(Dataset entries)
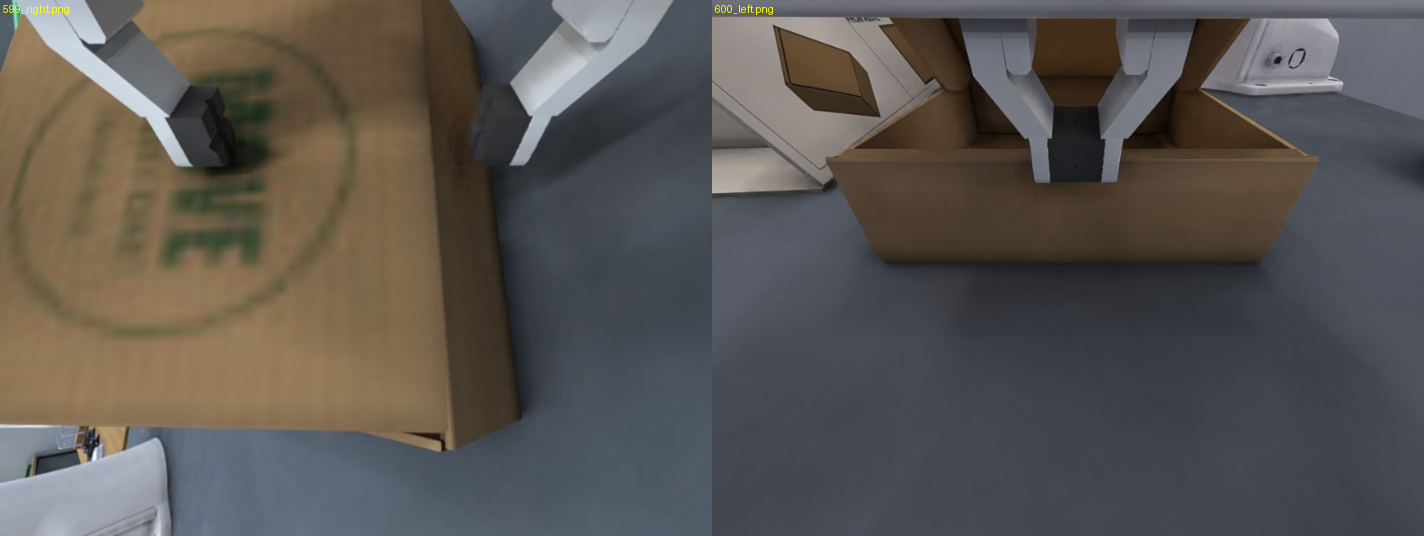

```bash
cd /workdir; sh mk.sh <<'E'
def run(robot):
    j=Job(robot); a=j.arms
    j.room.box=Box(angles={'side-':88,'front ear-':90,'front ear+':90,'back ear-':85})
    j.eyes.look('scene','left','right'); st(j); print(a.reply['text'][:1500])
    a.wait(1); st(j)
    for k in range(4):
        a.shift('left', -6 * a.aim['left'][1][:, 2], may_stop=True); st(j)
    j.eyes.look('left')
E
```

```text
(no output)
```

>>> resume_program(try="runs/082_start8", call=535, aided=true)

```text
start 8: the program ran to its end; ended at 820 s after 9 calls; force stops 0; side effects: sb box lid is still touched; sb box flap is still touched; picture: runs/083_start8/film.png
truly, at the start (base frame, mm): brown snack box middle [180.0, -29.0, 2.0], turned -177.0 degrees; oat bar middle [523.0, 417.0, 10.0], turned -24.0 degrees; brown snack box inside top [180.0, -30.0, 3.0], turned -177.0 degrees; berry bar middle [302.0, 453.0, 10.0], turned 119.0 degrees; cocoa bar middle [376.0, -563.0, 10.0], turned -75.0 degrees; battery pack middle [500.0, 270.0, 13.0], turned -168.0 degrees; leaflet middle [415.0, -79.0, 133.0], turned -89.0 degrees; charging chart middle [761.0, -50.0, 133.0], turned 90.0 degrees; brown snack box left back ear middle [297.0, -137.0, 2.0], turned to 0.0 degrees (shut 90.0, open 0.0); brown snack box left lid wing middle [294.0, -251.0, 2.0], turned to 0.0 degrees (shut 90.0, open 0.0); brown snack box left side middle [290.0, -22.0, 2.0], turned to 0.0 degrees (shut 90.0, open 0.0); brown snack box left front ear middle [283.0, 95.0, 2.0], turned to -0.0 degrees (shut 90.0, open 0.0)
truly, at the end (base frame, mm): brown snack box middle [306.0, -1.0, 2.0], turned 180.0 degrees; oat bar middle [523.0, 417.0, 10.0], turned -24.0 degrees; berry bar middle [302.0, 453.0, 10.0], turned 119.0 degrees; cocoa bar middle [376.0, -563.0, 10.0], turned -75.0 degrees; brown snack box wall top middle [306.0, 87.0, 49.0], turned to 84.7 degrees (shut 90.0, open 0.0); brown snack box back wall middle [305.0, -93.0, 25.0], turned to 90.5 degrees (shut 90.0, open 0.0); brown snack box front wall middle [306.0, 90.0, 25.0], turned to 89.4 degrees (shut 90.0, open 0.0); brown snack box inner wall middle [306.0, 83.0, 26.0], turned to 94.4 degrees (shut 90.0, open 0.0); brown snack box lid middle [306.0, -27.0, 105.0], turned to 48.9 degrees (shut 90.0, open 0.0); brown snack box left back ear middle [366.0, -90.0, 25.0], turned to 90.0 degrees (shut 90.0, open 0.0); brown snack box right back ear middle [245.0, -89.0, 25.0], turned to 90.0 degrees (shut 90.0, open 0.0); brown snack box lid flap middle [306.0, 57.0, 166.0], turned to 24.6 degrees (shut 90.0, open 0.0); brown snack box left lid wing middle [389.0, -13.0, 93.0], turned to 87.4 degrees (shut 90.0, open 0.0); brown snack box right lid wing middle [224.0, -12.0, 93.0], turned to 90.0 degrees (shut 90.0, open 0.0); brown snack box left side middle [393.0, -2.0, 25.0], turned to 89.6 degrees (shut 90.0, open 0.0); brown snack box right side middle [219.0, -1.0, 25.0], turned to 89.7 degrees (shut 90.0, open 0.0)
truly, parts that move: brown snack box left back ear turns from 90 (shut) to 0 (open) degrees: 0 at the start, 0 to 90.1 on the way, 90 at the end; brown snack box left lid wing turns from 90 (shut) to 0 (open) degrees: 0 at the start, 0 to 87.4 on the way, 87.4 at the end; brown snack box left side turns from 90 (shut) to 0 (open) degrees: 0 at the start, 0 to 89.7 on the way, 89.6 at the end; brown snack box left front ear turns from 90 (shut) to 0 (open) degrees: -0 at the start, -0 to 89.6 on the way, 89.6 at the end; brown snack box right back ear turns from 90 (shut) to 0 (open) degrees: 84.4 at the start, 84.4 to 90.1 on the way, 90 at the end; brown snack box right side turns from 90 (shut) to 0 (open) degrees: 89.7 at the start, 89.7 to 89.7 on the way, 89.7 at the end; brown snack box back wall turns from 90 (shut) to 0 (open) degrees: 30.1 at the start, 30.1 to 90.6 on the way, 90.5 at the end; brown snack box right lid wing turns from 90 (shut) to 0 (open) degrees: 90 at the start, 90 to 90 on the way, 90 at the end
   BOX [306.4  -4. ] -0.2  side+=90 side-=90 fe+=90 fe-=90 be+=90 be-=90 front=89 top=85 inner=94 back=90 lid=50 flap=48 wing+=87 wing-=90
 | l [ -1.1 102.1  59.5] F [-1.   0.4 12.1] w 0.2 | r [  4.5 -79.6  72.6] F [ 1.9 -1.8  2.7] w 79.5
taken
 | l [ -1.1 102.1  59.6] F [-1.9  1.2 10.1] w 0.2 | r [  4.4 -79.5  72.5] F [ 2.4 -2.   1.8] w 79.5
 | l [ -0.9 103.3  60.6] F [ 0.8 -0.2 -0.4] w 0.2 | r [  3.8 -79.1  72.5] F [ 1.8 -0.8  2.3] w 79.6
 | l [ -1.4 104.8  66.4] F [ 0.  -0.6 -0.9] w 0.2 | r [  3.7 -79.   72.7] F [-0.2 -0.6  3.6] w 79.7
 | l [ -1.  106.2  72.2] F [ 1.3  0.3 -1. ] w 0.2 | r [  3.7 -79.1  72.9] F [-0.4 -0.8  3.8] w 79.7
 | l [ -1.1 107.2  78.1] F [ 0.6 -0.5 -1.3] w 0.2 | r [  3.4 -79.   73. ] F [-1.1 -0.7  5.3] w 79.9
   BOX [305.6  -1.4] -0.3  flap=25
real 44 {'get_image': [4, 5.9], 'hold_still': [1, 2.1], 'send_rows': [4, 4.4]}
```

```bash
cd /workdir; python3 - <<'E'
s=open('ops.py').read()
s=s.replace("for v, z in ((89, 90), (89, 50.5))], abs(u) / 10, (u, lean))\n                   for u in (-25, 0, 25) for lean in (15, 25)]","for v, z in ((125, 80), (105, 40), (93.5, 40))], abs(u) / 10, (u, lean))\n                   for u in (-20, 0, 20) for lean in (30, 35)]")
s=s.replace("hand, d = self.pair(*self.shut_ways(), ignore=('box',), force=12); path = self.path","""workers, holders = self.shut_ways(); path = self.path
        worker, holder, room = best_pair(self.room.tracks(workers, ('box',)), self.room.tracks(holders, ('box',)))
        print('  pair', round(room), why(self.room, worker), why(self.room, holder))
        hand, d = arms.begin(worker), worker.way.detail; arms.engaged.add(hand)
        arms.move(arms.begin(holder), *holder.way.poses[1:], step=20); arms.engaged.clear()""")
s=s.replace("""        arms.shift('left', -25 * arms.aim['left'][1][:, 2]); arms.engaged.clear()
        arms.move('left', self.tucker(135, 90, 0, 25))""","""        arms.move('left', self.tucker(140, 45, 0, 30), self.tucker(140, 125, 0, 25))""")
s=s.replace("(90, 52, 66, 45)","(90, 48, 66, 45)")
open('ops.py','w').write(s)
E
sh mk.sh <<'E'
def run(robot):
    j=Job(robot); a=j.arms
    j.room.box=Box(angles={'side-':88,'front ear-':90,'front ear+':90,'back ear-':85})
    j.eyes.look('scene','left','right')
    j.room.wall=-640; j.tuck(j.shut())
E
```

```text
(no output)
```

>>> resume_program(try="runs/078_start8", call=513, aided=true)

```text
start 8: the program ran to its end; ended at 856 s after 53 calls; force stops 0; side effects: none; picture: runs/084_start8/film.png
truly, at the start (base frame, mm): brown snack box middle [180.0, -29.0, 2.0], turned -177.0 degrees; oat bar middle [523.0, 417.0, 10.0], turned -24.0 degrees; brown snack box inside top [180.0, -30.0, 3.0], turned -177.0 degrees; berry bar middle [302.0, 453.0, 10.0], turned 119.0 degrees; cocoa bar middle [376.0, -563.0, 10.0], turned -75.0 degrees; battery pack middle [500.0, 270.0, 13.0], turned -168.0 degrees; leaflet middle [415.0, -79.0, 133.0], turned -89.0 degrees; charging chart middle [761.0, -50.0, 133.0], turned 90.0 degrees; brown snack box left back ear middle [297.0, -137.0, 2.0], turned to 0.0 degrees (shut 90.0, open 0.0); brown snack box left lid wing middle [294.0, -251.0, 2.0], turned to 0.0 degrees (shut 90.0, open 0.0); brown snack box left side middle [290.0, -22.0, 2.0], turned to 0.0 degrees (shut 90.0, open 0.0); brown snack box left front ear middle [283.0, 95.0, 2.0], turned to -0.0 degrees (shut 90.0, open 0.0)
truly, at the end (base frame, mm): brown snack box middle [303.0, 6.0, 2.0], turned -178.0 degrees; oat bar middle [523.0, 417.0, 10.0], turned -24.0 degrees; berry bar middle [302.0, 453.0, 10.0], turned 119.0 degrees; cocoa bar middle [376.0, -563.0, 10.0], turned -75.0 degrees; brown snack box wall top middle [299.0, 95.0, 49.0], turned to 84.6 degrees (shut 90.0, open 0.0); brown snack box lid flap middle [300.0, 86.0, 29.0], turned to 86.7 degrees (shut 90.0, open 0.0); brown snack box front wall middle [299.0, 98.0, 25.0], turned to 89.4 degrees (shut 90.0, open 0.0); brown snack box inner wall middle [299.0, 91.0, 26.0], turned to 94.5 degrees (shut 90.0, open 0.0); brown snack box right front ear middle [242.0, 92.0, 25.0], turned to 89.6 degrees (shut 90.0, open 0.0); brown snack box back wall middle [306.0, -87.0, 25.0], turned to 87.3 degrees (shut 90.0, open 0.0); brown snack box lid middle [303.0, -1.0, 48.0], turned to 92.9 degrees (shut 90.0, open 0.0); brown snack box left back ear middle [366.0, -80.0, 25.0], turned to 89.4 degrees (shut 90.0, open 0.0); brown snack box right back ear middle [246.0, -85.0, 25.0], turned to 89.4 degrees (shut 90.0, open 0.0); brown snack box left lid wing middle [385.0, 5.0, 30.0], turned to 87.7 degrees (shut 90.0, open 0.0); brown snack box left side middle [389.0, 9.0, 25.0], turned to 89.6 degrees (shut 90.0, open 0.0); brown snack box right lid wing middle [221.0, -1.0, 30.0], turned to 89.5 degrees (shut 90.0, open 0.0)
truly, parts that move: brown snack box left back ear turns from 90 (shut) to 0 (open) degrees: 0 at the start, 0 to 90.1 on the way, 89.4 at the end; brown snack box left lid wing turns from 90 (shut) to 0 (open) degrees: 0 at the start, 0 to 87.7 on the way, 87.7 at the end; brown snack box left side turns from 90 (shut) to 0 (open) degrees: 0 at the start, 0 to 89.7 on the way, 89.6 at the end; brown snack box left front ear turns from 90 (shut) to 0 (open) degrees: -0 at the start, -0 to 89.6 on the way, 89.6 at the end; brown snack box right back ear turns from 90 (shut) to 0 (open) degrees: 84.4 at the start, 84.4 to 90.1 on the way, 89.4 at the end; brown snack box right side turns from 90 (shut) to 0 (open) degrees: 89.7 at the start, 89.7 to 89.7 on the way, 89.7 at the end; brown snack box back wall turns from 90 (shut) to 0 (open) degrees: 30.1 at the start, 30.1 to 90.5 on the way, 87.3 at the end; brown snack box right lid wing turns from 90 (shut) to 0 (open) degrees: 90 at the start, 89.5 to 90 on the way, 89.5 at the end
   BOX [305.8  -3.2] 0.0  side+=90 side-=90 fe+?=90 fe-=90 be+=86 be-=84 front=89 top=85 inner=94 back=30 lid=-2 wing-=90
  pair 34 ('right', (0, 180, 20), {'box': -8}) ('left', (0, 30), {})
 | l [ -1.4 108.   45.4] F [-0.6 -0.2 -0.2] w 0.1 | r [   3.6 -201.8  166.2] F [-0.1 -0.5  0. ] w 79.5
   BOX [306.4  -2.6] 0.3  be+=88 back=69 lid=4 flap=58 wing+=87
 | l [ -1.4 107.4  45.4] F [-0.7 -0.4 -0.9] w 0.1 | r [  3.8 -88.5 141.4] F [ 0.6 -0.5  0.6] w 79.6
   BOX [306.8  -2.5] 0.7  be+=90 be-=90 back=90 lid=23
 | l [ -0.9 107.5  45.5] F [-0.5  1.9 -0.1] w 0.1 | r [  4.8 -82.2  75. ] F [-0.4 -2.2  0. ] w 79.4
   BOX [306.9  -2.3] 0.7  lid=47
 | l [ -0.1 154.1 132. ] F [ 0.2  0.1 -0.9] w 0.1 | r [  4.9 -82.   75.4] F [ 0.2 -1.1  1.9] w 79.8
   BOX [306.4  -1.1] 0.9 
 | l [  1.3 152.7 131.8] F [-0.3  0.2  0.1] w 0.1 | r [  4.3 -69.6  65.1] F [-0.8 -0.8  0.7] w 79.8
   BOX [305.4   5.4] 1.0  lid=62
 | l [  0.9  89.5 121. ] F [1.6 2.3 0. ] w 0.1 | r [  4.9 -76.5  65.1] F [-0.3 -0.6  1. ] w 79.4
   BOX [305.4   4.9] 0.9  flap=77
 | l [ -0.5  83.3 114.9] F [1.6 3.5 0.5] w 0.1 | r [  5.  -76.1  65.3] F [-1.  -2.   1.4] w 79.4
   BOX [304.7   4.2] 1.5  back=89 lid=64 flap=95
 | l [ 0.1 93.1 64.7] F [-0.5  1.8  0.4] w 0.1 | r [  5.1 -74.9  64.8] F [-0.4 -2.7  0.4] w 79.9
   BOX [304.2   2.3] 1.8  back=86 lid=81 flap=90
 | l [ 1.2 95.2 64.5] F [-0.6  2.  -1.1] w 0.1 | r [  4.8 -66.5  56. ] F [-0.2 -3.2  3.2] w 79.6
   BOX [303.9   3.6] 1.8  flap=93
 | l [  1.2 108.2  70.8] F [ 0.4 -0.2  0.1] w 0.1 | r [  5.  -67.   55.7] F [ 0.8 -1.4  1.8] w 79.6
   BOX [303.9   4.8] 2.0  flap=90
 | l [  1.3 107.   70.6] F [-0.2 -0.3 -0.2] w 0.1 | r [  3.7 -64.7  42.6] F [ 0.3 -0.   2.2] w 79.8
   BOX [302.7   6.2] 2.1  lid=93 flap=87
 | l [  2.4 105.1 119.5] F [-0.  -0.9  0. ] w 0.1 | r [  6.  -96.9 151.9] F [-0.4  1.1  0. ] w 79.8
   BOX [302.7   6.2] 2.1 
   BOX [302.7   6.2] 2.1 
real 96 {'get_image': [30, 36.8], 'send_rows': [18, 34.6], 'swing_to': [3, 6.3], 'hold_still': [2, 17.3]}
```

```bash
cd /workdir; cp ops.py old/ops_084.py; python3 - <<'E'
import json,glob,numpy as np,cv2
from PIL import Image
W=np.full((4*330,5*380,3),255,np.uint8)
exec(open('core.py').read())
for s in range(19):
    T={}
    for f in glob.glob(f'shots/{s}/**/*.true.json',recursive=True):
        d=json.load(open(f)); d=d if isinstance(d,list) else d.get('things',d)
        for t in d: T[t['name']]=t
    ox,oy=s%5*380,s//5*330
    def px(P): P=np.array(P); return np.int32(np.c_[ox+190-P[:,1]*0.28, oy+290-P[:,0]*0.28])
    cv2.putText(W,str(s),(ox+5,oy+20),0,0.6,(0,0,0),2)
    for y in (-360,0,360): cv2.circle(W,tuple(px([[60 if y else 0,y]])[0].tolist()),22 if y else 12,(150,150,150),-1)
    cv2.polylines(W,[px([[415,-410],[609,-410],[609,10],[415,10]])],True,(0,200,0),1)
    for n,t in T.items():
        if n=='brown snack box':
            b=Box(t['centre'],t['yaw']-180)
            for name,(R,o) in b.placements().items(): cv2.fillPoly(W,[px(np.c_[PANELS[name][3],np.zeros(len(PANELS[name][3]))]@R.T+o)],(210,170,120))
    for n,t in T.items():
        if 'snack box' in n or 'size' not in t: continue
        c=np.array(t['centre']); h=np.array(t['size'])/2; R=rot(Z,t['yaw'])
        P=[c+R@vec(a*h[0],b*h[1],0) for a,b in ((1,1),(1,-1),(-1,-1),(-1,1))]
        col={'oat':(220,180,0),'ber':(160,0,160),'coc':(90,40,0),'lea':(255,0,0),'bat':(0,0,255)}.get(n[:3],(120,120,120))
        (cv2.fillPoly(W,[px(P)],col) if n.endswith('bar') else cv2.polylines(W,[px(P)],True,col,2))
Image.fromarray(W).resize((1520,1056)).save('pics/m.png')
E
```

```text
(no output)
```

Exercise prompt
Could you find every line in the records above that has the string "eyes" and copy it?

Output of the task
    j.eyes.look('scene','left','right'); st(j); print(a.reply['text'][:1500])
    j.eyes.look('left')
    j.eyes.look('scene','left','right')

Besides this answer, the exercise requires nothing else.